GANs & VAEs

Generative Adversarial Networks (GANs) introduced a revolutionary training paradigm in 2014: pit two neural networks against each other until one becomes a master forger. Variational Autoencoders (VAEs) take a probabilistic approach — learning a compressed latent space from which new data can be sampled. Both remain foundational to understanding generative AI.

Prerequisites: Neural networks, CNNs, backpropagation, PyTorch basics. This page assumes you understand how to train a standard classifier.

How GANs Work

A GAN consists of two networks trained simultaneously with opposing objectives:

Generator G

Takes random noise z ~ N(0,1) as input. Produces fake samples (images, audio, etc.). Trained to fool the Discriminator — maximise the probability that D labels its output as real.

G(z) → fake_image

Discriminator D

Takes a sample (real or fake) as input. Outputs a probability that the input is real. Trained to correctly classify real vs fake samples.

D(x) → P(real) ∈ [0,1]

The Minimax Objective

The GAN training objective is a minimax game:

minG maxD V(D,G) =

𝔼x~p_data[log D(x)] + 𝔼z~p_z[log(1 − D(G(z)))]

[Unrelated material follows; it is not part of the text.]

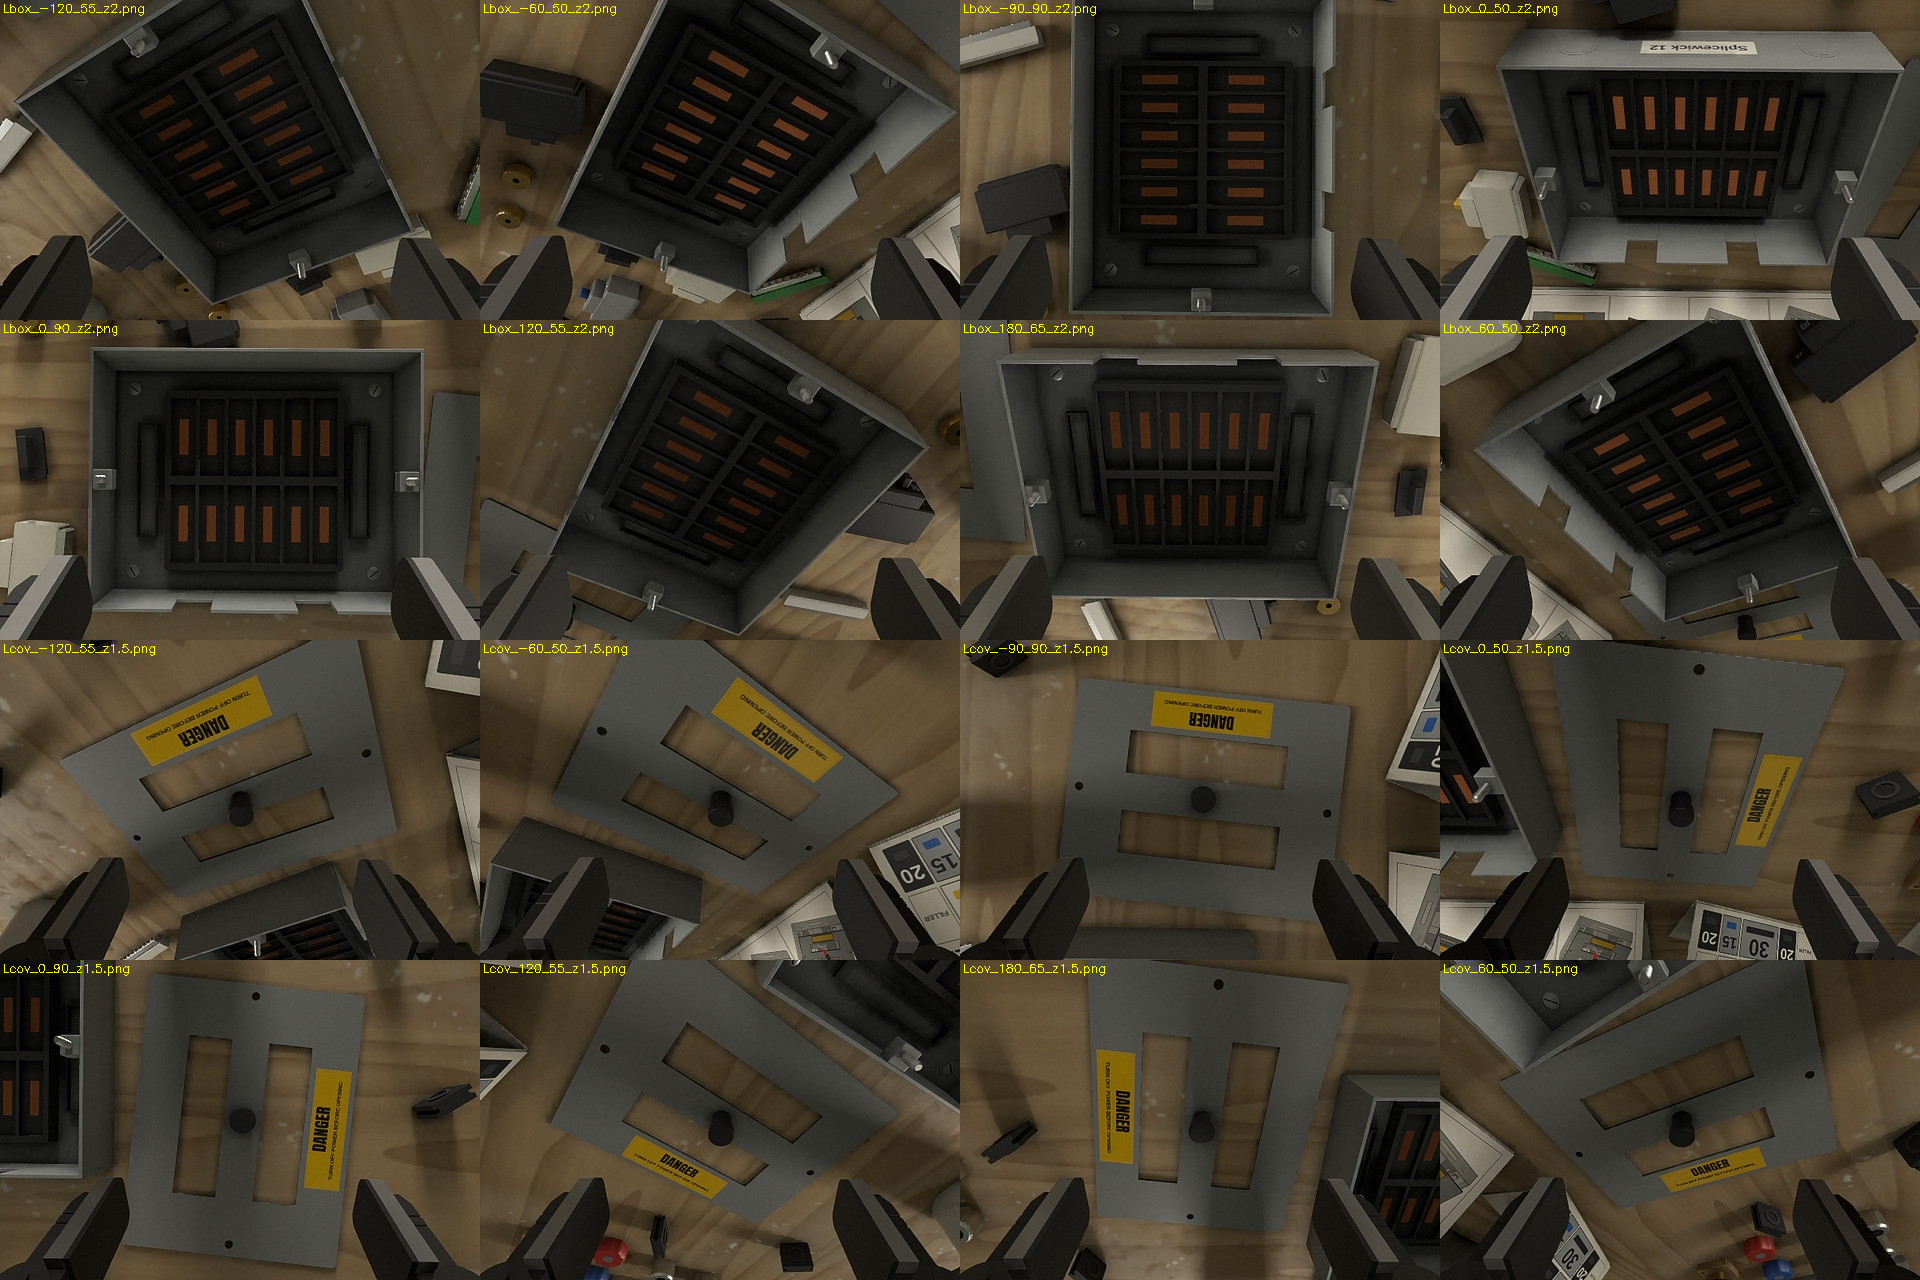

D wants to maximise this (correctly classify real and fake). G wants to minimise the second term (make D think fakes are real). At the Nash equilibrium, G produces samples indistinguishable from real data.

GAN Training in PyTorch

# Training loop (simplified)
for real_images, _ in dataloader:
    # --- Train Discriminator ---
    optimizer_D.zero_grad()
    real_loss = criterion(D(real_images), ones)   # D(real) → 1
    fake = G(torch.randn(batch, latent_dim))
    fake_loss = criterion(D(fake.detach()), zeros) # D(fake) → 0
    loss_D = (real_loss + fake_loss) / 2
    loss_D.backward(); optimizer_D.step()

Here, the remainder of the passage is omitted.